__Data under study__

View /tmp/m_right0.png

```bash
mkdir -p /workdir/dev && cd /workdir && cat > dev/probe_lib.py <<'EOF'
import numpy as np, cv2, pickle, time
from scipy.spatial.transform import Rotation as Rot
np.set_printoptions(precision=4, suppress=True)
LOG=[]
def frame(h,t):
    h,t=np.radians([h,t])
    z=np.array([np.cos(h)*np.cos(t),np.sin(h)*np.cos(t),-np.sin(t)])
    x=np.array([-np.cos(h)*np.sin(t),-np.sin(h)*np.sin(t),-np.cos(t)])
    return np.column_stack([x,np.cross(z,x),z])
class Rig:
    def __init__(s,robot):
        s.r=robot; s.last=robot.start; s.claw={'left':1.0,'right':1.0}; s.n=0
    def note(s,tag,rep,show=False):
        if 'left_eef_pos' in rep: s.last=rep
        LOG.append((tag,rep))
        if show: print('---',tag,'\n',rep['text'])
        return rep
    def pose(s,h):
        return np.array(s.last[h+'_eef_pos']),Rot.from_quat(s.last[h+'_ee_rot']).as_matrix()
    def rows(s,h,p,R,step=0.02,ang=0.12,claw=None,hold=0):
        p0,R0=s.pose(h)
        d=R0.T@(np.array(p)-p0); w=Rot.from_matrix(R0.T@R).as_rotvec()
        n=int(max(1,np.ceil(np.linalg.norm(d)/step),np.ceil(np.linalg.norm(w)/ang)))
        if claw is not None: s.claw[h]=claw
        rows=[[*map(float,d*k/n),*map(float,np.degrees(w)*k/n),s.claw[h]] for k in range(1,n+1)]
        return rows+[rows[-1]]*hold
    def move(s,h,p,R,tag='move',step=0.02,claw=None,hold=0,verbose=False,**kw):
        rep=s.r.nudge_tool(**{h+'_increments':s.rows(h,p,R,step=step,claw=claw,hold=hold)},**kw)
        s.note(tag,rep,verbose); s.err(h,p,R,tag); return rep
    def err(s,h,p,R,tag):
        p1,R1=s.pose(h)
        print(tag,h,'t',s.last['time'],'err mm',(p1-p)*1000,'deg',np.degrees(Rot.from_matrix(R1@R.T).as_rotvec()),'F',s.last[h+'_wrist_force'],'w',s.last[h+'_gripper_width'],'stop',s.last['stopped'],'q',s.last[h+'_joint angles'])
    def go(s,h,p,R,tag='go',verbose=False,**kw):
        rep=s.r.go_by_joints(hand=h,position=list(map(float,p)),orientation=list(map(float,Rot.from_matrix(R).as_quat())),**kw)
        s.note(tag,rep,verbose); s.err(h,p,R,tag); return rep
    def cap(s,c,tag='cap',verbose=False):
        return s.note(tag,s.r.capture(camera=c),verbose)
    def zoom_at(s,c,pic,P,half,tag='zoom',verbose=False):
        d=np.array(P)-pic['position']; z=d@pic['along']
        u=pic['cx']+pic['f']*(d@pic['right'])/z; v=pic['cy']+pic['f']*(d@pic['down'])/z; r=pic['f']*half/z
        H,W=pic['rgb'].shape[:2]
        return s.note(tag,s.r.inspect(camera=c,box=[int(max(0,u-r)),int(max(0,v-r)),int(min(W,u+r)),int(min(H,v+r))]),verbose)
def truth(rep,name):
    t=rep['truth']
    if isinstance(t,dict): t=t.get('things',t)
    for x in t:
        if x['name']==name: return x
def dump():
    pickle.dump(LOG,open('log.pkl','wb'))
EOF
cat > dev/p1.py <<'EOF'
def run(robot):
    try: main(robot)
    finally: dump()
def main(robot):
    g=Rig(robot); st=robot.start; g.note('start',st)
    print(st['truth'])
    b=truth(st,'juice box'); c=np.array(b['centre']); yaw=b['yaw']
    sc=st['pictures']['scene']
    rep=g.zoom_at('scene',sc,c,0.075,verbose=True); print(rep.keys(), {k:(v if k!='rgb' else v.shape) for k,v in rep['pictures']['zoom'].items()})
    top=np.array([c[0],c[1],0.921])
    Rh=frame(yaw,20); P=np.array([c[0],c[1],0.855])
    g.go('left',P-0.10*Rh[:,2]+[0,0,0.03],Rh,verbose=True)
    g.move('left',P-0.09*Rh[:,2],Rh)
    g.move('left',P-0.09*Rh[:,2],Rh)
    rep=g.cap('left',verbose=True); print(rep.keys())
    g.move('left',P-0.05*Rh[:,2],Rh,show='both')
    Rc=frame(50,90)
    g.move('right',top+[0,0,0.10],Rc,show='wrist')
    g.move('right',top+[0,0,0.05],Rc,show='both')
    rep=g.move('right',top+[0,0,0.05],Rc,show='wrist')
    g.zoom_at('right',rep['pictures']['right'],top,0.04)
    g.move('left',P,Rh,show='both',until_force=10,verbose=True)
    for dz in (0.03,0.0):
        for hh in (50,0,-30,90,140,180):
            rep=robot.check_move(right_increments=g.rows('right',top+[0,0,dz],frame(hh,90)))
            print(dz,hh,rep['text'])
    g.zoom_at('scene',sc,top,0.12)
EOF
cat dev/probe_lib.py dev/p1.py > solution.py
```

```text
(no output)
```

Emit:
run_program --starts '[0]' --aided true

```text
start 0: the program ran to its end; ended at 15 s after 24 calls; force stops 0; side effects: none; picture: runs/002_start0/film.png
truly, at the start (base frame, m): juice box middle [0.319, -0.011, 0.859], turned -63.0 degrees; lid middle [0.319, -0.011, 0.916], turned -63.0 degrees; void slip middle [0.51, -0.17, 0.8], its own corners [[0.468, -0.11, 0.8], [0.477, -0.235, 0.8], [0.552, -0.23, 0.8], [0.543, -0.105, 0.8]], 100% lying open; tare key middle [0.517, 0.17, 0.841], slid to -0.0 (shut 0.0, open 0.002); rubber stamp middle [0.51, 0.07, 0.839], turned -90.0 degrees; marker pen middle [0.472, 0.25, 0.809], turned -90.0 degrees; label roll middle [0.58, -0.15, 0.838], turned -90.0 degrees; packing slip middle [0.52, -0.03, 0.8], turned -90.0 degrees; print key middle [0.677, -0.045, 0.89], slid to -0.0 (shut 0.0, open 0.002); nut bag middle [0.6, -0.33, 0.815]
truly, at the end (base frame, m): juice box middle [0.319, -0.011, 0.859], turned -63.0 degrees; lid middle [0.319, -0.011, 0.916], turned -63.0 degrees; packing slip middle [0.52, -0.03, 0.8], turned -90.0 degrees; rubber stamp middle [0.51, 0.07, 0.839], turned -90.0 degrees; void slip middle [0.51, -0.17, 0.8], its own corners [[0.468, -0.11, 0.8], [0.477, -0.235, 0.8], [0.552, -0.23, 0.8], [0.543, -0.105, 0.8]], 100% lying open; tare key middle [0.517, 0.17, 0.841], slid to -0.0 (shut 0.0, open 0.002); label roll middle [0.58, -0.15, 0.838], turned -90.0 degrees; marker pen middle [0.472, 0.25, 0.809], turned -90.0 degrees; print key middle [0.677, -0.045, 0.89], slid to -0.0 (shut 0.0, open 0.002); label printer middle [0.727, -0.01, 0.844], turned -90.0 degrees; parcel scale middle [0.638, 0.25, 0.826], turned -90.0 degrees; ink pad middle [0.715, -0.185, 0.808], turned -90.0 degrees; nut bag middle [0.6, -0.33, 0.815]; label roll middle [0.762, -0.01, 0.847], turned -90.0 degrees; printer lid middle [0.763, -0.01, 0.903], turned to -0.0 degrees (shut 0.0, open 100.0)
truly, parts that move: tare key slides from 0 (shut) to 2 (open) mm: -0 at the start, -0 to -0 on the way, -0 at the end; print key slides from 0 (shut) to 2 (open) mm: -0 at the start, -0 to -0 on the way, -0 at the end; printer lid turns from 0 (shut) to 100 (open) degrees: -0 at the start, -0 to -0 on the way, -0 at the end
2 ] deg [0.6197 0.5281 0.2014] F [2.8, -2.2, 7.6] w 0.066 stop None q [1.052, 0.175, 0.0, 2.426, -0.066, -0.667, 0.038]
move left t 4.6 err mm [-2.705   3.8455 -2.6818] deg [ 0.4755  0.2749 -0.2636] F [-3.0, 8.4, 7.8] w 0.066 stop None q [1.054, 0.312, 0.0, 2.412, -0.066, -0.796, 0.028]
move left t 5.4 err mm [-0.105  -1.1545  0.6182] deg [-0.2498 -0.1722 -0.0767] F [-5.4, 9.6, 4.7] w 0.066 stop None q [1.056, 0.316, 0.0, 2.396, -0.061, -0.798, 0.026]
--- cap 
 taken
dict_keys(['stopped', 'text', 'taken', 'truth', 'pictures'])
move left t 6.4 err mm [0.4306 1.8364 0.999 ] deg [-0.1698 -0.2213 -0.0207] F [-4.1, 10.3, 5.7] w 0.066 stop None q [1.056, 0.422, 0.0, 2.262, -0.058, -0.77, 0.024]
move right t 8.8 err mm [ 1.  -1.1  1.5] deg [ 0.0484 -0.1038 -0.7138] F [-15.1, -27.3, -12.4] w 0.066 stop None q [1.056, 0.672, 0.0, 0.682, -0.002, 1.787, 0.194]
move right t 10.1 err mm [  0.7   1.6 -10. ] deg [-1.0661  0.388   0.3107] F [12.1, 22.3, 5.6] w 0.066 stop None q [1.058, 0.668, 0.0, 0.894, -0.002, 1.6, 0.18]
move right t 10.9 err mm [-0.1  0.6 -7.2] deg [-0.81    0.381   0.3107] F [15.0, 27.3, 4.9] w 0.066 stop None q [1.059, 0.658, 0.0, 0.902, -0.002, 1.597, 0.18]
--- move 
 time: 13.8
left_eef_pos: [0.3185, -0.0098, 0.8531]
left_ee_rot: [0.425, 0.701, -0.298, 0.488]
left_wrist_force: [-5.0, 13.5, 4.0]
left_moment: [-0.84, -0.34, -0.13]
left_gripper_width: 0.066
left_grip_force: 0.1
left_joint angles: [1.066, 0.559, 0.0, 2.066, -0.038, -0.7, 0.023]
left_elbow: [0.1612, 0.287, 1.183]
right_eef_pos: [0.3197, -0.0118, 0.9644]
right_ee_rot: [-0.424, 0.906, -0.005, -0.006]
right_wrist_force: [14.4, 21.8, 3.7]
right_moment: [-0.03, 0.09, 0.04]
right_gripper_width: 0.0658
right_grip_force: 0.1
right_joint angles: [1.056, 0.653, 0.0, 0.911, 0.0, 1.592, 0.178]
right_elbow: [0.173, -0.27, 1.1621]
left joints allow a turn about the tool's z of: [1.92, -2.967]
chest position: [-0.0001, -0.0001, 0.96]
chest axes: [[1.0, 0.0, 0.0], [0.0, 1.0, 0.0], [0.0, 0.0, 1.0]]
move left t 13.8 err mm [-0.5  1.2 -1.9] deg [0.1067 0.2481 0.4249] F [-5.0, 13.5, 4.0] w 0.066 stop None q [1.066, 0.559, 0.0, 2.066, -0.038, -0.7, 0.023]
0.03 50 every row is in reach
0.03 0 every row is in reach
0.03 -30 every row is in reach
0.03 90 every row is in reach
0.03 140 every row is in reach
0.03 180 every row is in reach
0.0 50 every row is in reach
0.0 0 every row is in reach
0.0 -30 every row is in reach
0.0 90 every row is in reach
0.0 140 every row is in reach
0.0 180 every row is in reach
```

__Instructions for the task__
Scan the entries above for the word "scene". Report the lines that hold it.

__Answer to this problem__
    sc=st['pictures']['scene']
    rep=g.zoom_at('scene',sc,c,0.075,verbose=True); print(rep.keys(), {k:(v if k!='rgb' else v.shape) for k,v in rep['pictures']['zoom'].items()})
    g.zoom_at('scene',sc,top,0.12)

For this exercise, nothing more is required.